COCKPIT COUNTRY—THE MAROONS

If there is one thing more interesting to the unbiassed traveller than others, it is to hear and analyse the various opinions expressed upon the subject he or she is attempting to master in the spirit of disinterestedness and liberal judgment, by those whose lives are being lived in that particular spot of the globe temporarily under review.

“England has treated Jamaica abominably,” I frequently heard. She had insisted on the liberation of the slaves, then inadequately compensated their owners, and when their emancipation upset all prevailing conditions of labour, instead of protecting sugar, the chief industry of her West Indian colonies, and fostering its growth, she fairly knocked it on the head by the introduction of free trade.
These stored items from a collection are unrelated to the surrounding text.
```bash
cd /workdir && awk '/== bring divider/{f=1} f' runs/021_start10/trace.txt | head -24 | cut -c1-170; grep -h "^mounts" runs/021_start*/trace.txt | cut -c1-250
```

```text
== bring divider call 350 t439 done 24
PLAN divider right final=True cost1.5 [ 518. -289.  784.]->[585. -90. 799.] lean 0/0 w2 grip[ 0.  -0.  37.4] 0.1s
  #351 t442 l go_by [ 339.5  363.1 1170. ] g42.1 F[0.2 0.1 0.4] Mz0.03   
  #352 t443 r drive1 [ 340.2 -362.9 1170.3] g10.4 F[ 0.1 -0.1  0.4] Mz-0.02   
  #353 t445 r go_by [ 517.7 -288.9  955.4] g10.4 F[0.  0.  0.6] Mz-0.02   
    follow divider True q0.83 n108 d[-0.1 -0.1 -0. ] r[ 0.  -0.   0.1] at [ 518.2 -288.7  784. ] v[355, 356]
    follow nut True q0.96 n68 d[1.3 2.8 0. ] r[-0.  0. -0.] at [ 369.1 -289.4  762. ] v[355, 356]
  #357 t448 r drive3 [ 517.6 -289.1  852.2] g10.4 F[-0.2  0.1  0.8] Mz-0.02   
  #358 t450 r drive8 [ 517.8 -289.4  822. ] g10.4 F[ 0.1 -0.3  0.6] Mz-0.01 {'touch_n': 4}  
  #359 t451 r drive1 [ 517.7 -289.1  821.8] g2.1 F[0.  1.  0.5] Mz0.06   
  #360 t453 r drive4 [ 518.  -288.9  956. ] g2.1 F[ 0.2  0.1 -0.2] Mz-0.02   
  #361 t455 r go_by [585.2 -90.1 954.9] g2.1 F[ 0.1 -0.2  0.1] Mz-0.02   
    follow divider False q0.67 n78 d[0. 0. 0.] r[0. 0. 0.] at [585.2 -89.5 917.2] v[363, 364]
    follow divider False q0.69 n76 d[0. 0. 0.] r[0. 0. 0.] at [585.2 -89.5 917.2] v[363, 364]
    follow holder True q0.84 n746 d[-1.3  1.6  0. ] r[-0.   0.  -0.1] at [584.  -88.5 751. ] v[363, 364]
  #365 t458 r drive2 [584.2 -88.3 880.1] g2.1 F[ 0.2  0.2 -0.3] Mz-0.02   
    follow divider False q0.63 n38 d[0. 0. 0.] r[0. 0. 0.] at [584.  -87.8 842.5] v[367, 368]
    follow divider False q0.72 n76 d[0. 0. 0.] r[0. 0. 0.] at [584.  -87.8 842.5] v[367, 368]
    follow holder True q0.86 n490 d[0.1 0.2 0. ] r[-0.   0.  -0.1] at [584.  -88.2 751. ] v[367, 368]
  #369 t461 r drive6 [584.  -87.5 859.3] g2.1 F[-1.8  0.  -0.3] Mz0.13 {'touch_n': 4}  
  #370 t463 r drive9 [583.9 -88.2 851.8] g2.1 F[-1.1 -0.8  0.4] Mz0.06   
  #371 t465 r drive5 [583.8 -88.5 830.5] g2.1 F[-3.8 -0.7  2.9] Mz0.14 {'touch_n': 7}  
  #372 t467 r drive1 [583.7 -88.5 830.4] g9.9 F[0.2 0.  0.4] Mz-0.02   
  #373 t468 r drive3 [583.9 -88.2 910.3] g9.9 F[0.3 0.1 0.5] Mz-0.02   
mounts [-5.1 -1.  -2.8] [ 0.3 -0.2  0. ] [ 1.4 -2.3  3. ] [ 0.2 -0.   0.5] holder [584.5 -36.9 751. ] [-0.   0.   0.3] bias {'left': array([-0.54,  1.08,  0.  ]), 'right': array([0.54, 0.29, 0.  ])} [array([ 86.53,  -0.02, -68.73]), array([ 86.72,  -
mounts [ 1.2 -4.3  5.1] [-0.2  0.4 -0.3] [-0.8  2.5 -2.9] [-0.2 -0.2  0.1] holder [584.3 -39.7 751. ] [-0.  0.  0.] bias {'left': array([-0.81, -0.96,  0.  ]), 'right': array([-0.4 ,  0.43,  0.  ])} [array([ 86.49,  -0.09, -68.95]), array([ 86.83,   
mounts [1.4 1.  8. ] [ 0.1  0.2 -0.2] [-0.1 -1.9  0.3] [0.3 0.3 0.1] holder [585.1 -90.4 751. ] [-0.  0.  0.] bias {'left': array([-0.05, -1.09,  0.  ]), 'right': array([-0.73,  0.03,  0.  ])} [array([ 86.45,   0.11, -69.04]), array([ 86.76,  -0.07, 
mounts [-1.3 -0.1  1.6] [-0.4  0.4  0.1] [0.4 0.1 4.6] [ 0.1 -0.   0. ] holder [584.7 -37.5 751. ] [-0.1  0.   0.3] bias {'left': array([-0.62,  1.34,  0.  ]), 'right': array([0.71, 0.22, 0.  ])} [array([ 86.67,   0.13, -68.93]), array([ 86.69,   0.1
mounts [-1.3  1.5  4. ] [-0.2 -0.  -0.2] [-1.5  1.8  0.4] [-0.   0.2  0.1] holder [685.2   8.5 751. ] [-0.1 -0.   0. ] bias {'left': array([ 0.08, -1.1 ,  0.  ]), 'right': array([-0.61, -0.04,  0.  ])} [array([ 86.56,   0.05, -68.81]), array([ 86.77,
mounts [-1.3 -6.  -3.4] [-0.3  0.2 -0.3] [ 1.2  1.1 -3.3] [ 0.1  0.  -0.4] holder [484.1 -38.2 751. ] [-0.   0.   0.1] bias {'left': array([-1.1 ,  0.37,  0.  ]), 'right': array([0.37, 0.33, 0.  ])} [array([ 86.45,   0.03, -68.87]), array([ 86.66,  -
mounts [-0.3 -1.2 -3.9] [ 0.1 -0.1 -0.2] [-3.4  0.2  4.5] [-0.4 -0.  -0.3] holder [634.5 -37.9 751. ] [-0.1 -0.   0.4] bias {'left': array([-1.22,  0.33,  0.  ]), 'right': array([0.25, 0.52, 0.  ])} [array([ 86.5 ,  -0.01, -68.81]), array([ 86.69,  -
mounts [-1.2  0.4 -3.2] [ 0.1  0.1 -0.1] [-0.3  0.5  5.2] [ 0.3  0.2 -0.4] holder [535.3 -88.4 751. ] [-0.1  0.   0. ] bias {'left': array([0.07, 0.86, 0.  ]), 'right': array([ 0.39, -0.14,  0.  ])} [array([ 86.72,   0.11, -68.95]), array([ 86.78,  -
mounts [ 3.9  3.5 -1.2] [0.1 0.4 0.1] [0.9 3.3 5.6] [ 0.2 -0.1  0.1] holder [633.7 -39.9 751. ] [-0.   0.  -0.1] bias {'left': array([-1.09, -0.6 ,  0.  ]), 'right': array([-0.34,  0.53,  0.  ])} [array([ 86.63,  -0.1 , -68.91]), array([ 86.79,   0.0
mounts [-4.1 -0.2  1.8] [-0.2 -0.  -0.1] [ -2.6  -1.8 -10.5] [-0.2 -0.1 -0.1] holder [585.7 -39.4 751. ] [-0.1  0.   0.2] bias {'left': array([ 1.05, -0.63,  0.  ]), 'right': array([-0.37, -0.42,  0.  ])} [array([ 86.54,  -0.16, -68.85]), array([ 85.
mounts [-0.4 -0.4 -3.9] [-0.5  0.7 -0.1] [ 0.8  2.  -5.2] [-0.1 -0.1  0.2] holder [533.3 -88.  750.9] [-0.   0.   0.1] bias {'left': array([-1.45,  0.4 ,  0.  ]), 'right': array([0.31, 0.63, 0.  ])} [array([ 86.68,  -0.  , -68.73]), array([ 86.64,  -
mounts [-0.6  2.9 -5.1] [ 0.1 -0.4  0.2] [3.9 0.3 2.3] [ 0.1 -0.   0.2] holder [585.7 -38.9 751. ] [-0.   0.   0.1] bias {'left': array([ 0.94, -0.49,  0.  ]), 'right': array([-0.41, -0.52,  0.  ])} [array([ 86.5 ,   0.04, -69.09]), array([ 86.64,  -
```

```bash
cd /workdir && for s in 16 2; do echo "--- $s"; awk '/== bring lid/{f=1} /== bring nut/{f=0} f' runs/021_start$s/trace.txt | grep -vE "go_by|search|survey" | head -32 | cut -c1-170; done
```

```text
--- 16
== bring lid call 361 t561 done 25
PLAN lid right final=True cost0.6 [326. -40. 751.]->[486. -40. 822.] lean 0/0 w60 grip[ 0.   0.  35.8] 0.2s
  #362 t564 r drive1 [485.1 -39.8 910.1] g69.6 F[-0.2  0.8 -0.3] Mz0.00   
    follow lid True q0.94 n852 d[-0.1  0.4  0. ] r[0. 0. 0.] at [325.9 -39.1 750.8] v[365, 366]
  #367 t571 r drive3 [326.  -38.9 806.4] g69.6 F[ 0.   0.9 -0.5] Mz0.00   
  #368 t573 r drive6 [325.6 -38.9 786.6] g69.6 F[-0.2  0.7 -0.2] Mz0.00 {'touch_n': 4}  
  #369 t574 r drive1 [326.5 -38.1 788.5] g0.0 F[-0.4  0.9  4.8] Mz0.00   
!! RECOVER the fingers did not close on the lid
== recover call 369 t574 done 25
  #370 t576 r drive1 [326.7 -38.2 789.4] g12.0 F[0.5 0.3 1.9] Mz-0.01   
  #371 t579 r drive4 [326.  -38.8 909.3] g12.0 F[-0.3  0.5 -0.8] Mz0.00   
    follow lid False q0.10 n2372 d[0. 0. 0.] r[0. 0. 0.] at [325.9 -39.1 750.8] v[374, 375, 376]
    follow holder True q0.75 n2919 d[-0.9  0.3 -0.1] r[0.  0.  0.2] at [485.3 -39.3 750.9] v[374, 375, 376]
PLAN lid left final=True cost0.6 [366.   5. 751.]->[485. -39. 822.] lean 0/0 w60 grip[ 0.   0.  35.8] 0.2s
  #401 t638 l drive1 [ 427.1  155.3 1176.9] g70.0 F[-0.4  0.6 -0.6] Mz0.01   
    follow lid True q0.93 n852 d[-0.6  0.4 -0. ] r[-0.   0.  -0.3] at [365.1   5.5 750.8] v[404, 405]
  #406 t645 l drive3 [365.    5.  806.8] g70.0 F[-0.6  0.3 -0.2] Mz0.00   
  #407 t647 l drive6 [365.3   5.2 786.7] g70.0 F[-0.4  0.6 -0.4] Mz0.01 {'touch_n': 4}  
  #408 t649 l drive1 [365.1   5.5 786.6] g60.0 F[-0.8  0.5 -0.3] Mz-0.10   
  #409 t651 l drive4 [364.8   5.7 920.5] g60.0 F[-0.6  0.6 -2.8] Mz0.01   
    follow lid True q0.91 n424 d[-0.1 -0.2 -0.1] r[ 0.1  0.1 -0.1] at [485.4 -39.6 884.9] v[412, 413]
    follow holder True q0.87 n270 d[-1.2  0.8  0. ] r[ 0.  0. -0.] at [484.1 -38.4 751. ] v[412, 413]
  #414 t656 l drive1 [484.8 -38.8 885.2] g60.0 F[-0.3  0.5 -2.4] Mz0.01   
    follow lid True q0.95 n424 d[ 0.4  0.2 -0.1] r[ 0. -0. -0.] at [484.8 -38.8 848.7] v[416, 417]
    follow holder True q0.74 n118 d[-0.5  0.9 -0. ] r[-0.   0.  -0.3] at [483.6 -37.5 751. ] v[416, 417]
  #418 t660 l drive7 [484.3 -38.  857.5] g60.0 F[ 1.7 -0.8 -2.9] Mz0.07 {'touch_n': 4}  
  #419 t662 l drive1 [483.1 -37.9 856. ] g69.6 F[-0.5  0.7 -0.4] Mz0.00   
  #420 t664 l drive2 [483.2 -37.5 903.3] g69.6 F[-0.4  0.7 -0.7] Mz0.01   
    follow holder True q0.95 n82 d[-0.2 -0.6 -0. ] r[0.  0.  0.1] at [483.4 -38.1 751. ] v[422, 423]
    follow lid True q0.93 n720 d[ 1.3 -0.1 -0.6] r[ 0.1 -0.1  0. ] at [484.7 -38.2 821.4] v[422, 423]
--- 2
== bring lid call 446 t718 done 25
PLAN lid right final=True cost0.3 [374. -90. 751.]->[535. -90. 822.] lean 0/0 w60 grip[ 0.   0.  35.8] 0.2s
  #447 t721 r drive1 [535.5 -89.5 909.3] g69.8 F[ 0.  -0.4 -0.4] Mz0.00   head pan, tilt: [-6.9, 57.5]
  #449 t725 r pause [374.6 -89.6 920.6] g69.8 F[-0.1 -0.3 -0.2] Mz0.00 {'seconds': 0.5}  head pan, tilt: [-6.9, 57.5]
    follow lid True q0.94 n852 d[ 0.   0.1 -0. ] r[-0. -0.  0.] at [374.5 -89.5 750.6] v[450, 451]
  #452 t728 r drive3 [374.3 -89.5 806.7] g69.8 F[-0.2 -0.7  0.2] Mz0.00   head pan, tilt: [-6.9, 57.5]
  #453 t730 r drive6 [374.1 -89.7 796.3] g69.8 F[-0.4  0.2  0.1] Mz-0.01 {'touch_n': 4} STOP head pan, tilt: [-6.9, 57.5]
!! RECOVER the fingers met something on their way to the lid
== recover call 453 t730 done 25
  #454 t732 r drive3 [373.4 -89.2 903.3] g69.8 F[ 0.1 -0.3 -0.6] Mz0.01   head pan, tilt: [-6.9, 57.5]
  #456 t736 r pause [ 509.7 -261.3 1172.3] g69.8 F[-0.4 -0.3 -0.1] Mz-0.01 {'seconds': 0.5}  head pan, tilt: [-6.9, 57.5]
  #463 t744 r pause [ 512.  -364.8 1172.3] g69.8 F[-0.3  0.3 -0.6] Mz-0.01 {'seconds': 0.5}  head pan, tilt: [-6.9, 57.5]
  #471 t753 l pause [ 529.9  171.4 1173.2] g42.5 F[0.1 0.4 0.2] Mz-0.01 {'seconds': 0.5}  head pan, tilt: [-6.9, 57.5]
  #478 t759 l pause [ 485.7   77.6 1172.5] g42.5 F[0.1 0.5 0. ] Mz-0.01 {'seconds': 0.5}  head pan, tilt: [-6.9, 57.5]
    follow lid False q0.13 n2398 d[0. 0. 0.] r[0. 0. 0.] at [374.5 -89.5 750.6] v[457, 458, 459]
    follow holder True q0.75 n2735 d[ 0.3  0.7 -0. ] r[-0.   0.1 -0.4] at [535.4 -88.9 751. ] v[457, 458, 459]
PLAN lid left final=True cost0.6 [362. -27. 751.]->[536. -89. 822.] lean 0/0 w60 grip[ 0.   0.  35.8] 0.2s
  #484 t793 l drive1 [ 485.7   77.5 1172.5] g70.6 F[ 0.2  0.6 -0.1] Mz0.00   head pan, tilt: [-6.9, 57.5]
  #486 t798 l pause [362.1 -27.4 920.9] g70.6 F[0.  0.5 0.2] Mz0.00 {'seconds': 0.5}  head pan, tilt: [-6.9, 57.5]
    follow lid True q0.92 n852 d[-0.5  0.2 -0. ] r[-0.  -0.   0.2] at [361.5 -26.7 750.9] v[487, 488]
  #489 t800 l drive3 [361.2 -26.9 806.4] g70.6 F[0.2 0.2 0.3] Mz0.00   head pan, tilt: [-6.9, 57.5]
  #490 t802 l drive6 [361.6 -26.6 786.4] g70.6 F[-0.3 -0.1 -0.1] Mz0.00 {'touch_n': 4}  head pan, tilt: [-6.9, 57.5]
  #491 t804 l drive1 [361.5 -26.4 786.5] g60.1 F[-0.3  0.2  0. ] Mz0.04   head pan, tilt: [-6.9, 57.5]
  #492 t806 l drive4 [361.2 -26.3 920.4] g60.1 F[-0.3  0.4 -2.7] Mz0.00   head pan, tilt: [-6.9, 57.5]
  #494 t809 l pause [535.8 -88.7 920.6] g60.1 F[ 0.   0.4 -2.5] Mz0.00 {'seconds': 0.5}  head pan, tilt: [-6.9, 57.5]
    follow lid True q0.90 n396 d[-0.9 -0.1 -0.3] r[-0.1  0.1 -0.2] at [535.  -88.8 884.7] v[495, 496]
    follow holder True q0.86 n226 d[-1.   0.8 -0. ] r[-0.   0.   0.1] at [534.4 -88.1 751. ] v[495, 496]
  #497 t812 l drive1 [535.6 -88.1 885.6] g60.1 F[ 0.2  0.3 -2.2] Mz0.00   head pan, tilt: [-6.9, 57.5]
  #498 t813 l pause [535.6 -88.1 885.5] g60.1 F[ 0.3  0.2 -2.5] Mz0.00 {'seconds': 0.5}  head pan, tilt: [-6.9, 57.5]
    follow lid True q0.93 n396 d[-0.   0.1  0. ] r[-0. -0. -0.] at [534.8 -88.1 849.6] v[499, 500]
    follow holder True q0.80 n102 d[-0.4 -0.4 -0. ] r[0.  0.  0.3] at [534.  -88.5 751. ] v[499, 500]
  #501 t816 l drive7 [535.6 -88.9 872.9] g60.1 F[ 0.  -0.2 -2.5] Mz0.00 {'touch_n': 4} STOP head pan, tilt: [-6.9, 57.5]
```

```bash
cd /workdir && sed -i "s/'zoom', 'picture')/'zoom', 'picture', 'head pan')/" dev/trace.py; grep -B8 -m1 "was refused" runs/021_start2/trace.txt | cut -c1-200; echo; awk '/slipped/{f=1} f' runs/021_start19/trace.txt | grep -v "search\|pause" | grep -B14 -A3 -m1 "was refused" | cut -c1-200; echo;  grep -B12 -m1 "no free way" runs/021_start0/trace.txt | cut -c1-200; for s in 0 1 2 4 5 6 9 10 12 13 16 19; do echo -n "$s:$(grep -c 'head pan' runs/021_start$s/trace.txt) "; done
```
When beetroot-sugar first arrived in Jamaica the nails were driven into its coffin. Annexation to the United States was not desirable, it was declared, but, so far as business was concerned, America would make things hum.

The negroes were emancipated too soon, thought certain of the grumblers. Had the Jamaican blacks been as well educated as their brothers in the States at the time they became freed, they would have a different race of peasants in the island to-day. “They will never make citizens,” I was told. They have no idea of the responsibilities of a civilised community; even those who had voting powers on local questions were too lazy or too callous to record their votes. If a white man suggested to them how better to cultivate their patch of land, or if the coffee-curers and shippers, for instance, advised them to bring their coffee when picked straight to their mills where they had the proper apparatus for curing the beans, the blacks would immediately suspect the white man had “something up his sleeve,” and was going to get the better of them in some underhand way.

Things, no doubt, are difficult in Jamaica under the very best of circumstances. The negro is unquestionably a low type of humanity, naturally unintelligent and lazy. People forget, however, he has, in the first place, only recently discovered that he has a soul as well as the white man, and, in the second place, but just learnt, the other day as it were, to call that soul his own.

Nearly two centuries of abject slavery, with its accompaniments of forced labour and hard usage, have passed over his head, since, as a free savage, he roamed the African forests, a fetich-worshipper, the victim of the lowest superstitions, and practising every vice known to humanity. Evangelising efforts were spasmodically made here and there to ameliorate the condition of the plantation slaves by those whose conscience was in advance of their times; but when in 1834 the yoke of slavery was removed with such an ancestry, such a history behind them, what could a reasonable person expect of the sons and daughters of Ham! The planters had regarded them as the necessary machinery for producing their princely incomes when the wealth of the West Indian merchant was a known quantity. To improve the breed the physically-fittest were, like cattle, carefully selected, and the women told off for this purpose given especially lighter work to perform. This practice alone might account for much of the indiscriminate living which called forth the blazing indignation and burning words of one of the Keswick delegates, whose work is mentioned on a former page.

The injustice of his wholesale indictment against the character of the women of this island is still felt by many.

One clergyman, of over thirty years’ experience in Jamaica, and whose church numbers 1300 communicants, expressed to me his strong disapproval of the way in which this island was held up as a “plague spot” for its wickedness, by persons who had no practical knowledge either of its history or its inhabitants.

If in the year 1902, 62 per cent. of the children born are illegitimate, in 1834, had a census been taken, probably there would have been over 90 per cent. Of the present 62 per cent., given by the latest returns, I was assured that fifty out of that number would represent the children of persons living together in faithful, though unwedded union.

It is a matter of history that white overseers on the estates were dismissed on their marriage for obvious reasons. Every obstacle was placed upon the marriage of slaves; I believe on many estates it was forbidden. Then the example set by the whites has been most shameful throughout the history of Jamaica in this respect. Considering these circumstances, and the very recent growth of any sort of moral standard, one is not surprised to hear many persons speak indignantly of the Keswick delegates and the superficial nature of their work.